Nine months post fire I still lay my head down at night and think through the events of that day. May 21, 2021. Did I leave something on in the kitchen that started the fire? The fire burned so hot they never were able to figure out what started it. I think about Ella and Esther and how frightening it must have been for them. I begin to cry and remind myself that if I cry, my nose is going to get stuffed up and then I won’t be able to breathe through it which makes falling asleep difficult. I whisper to them both asking for forgiveness for not being there to protect and save them and then I desperately try to think of other things. Anything else. Most nights it takes me 2-3 hours to fall asleep.
Nine months post fire we are still dealing with the insurance company. Typically, the insurance company allows a twelve month period for you to rebuild or find new housing. Unfortunately, because of the economic climate things are taking much longer than “normal”. We have a new insurance adjuster and are happy with his attentiveness to our case. We have requested an extension for our housing and hoping we will be able to extend our lease where we are currently renting. We are also waiting on the IRS to send us our tax documents we requested June 2021; they cashed our $80 check and we haven’t seen the documents or heard from them. Did you know if you call the number for the IRS on their website the automated system will send you in circles like a dog chasing its tail? We need our tax documents in order to secure the construction loan, and the bank has been waiting so long for our documents they may have to restart the loan process if the documents needed don’t arrive soon. Just one more hurdle to jump in this process.
Nine months post fire I still struggle to get out of bed some days.

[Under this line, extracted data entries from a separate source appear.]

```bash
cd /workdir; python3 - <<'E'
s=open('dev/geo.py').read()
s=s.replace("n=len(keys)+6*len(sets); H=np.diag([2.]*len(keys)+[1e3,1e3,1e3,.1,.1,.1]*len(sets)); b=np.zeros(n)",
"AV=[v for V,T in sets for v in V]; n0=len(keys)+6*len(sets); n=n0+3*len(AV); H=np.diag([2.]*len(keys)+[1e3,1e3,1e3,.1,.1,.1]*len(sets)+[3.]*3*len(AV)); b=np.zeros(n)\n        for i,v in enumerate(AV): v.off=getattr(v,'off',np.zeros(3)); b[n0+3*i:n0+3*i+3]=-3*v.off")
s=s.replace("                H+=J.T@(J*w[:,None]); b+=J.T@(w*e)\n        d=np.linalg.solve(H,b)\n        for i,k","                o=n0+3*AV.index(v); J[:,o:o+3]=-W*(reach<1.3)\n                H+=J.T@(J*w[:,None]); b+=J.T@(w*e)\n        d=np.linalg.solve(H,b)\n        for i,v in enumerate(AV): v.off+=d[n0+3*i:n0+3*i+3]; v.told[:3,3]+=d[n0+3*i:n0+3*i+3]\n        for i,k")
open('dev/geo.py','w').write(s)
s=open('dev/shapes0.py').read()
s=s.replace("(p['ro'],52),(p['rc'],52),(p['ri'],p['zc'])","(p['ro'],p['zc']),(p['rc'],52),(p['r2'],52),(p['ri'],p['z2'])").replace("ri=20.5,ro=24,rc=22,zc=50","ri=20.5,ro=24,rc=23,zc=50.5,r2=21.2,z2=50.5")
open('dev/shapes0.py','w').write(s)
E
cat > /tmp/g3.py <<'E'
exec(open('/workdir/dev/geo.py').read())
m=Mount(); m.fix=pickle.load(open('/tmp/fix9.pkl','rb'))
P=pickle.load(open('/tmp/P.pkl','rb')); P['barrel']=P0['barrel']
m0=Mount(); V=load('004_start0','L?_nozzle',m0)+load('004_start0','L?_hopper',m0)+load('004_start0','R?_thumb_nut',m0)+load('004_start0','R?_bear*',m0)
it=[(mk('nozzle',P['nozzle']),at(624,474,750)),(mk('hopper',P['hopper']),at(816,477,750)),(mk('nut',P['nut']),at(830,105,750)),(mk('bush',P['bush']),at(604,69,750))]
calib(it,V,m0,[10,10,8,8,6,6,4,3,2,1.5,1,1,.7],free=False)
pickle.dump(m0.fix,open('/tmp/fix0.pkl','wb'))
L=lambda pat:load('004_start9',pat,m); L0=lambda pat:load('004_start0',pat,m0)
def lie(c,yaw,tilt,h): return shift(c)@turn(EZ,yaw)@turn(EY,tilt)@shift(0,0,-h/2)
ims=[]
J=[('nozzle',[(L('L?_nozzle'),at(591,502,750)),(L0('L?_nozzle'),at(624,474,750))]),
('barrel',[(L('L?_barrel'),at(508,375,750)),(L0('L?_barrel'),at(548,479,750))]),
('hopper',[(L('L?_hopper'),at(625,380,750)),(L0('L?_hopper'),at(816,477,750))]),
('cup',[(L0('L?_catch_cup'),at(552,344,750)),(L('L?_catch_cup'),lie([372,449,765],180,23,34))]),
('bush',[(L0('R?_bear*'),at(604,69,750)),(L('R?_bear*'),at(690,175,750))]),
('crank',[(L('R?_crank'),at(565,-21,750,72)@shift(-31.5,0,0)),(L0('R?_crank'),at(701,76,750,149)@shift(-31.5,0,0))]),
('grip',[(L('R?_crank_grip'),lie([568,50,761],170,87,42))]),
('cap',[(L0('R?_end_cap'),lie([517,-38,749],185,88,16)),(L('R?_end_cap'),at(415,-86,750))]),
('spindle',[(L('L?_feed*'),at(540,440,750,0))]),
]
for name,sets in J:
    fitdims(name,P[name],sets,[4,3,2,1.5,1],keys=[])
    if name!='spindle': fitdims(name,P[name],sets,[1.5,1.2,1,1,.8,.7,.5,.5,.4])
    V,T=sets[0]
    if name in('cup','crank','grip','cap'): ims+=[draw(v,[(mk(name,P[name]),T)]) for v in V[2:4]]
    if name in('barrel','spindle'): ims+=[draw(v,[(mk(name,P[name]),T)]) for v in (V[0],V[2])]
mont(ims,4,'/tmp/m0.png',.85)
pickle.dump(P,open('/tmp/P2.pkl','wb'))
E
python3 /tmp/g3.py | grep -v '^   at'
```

There’s so much to do and I have very little energy and motivation to do the things I need to do. There are lists that need to be created of house inventory items that need to be purchased for our new house. There are so many items in homes we don’t think about. I went to make Valentine cookies the other day and realized I no longer have my heart cookie cutter. I have also been working on collecting all my favorite recipes. Thankfully many I shared with others and have been able to get copies of ones I wanted. Project after project that needs to be done… I keep reminding myself it will all get done in due time. I remind myself to be patient with myself. Some days are easier than others to do this.
Nine months post fire we were finally able to submit our plans to the Town of Payson for permitting this morning. Building a house in itself is a stressful event– so many decisions that need to be made. Paint colors, type of shingles, flooring, cabinets… on and on. I am grateful for a young lady that has been helping me with many of the kitchen layout decisions. Bouncing ideas off her has been a huge blessing to me.
Nine months post fire I am continuing to learn to focus on the things that matter most in life to me. Facetime calls from our granddaughter, Abigail, where she says, ‘Yaya, I come to you house to paint. I want to paint with you.’ or ‘Yaya, you go airport, get on plane, go HIGH up in air and come to my house’ or my recent favorite, ‘goodbye Yaya! I love you for always!’ when we are hanging up. I miss her dearly being several States away now. I miss having the kids all show up for a few days to hang out and play games for hours on end, as well as yelling at my sons in law to ‘get out of my kitchen’ because they love to cook, too. I am grateful that once our house is built we will be able to have these times together again. I am grateful for time spent with Tim putting together a ridiculous 3000 piece puzzle because it is something we always did together before the fire. We had a special table in the family room where a puzzle was set up. Essie would knock pieces on the floor and Ella would chew them up. It always made finishing the puzzle an adventure. The kitchen table at our rental is currently our puzzle table which makes meal time interesting, but it has made things feel a little more normal here in a place that is not our own. I am grateful for our Millie and how she seems to know when I need her to curl up next to me and just be still. I am grateful we will be picking up a new kitten the first weekend in April. Now, we need to come up with a name for our new little fluff ball girl. I’ve never struggled with naming our pets and believe you me we have had our share of them!! For some reason this time it’s been difficult for me to choose a name. I am not quite sure why that is. I am so very grateful for the art class I am taking this semester. It has really helped me through the rough days. I am learning a lot and mainly, Tim teases, that it assures I shower and get dressed at least twice a week when I have class. (It’s a good thing he is around because he makes sure I eat too! I can get lost in my projects if I am not paying attention).
Finally, nine months post fire I am counting our blessings. We have friends and family that are struggling with health issues or the loss of a loved one and we are alive and well. There are those struggling financially and we are able to pay our bills and have a roof over our heads. One thing that I have learned the past few months is that everyone at some point is going through the valley’s of life. It’s inevitable. None of us escape it. It’s not a competition about who’s struggle is more arduous. I see it as an opportunity to stop and ask myself how I would want someone to respond to me if I were in their shoes as well as to ask myself if there is anything I can or need to do to help. Sometimes the answer is ‘Samantha, you have enough on your plate right now. Perhaps finding someone else that can help them would be best.’ I hope this week when I encounter someone that is snarky that I would take a moment to take a step back and remind myself that it’s probably not about me but about the circumstances they’re going through.